Между прочим, Марк Аврелий отдает долг не столько его уму, сколько чувству. «От Фронтона я разглядел, какова тиранская алчность, каковы их изощренность и притворство и как мало тепла в этих наших так называемых патрициях» (I, 11). Краткость этой похвалы поражает. Можно было бы много чего еще сказать об учителе, которому он некогда писал: «Из меня что-нибудь выйдет, если ты пожелаешь». Но когда пятидесятилетний Аврелий «в Карнунте» и «близ Грана» платил по старым долгам, он был уже только моралистом. Умственная культура для него стала безразлична — ценность в его глазах имела только культура души. Тогда он вспоминал, что мать передала ему любовь к простоте, «совсем не как у богачей». Это могло быть аристократическое равнодушие к деньгам, которых он получил с избытком, или состояние души, тянущейся к суровой жизни.
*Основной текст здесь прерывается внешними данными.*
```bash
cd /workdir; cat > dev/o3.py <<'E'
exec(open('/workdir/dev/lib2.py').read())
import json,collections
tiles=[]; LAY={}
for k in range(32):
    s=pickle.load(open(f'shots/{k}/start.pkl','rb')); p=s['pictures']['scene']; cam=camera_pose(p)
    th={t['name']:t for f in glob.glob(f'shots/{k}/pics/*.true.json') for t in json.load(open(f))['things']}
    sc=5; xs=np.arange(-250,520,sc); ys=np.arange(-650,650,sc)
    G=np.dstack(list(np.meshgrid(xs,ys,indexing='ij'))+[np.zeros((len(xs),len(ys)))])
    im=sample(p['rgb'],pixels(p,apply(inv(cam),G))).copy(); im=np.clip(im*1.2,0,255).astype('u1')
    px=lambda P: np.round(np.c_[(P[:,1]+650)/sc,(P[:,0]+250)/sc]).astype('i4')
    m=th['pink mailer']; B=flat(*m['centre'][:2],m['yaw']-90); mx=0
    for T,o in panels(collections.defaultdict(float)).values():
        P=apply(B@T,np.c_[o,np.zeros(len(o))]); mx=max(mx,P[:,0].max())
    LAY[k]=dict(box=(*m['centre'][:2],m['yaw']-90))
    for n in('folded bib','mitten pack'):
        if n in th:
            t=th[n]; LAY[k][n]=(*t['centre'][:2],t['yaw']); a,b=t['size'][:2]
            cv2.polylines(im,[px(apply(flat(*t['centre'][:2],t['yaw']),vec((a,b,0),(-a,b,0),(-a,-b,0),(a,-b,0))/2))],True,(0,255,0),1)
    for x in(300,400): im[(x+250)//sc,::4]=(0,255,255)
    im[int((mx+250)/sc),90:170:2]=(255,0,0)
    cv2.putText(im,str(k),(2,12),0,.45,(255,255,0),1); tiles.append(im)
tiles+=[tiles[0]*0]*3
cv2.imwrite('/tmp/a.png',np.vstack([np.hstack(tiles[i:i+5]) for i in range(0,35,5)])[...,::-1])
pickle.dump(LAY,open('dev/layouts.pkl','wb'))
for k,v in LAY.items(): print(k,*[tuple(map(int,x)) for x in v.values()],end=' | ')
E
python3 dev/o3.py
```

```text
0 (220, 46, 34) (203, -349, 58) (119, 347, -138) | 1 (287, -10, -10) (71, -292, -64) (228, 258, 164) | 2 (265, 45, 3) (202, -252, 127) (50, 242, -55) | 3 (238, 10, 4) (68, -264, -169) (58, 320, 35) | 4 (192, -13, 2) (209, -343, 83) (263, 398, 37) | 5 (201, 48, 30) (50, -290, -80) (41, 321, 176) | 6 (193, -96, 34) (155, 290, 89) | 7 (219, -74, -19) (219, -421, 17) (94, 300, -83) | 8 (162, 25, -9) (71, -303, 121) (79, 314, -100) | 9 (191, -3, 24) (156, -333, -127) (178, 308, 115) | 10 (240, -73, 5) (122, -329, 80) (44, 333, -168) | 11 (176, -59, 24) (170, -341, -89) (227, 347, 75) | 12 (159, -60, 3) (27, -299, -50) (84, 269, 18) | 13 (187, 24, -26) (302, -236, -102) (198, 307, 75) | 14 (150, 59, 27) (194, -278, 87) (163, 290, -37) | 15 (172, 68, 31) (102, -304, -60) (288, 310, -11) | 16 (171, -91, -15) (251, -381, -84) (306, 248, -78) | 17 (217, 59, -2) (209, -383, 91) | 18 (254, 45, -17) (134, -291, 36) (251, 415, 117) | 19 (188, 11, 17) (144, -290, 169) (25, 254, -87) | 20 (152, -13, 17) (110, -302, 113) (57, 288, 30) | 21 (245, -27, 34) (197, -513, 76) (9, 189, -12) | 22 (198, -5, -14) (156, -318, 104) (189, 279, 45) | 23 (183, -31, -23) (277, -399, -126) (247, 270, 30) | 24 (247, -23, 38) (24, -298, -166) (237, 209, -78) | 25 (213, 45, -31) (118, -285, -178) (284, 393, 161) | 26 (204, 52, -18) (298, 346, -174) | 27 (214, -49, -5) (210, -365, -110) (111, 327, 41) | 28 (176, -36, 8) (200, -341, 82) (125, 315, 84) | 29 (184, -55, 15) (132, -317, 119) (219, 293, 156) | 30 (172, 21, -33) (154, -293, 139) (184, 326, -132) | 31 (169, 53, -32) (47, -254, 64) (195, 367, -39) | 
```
Марк Аврелий отказался от атрибута своего положения — лампадариев[21] — и хотел жить «подобно обывателю», но не подобно «так называемым патрициям», в которых «мало тепла». Была ли в нем жилка социалиста, желал ли он не отрываться от народа? По-видимому, он об этом не заботился. Он был просто сдержан по природе и по семейной традиции, откуда и выбор его философии. У него не видно сочувственного отклика на страдания бедняков. Благотворительность не дело стоиков — это дело христиан, что тогда еще недостаточно ясно можно было увидеть. В римском обществе она, совершенно очевидно, существовала, но в другой форме и под другими именами: общественная помощь (alimenta) и частная, зародыш будущих касс взаимопомощи — «похоронные коллегии» плебса.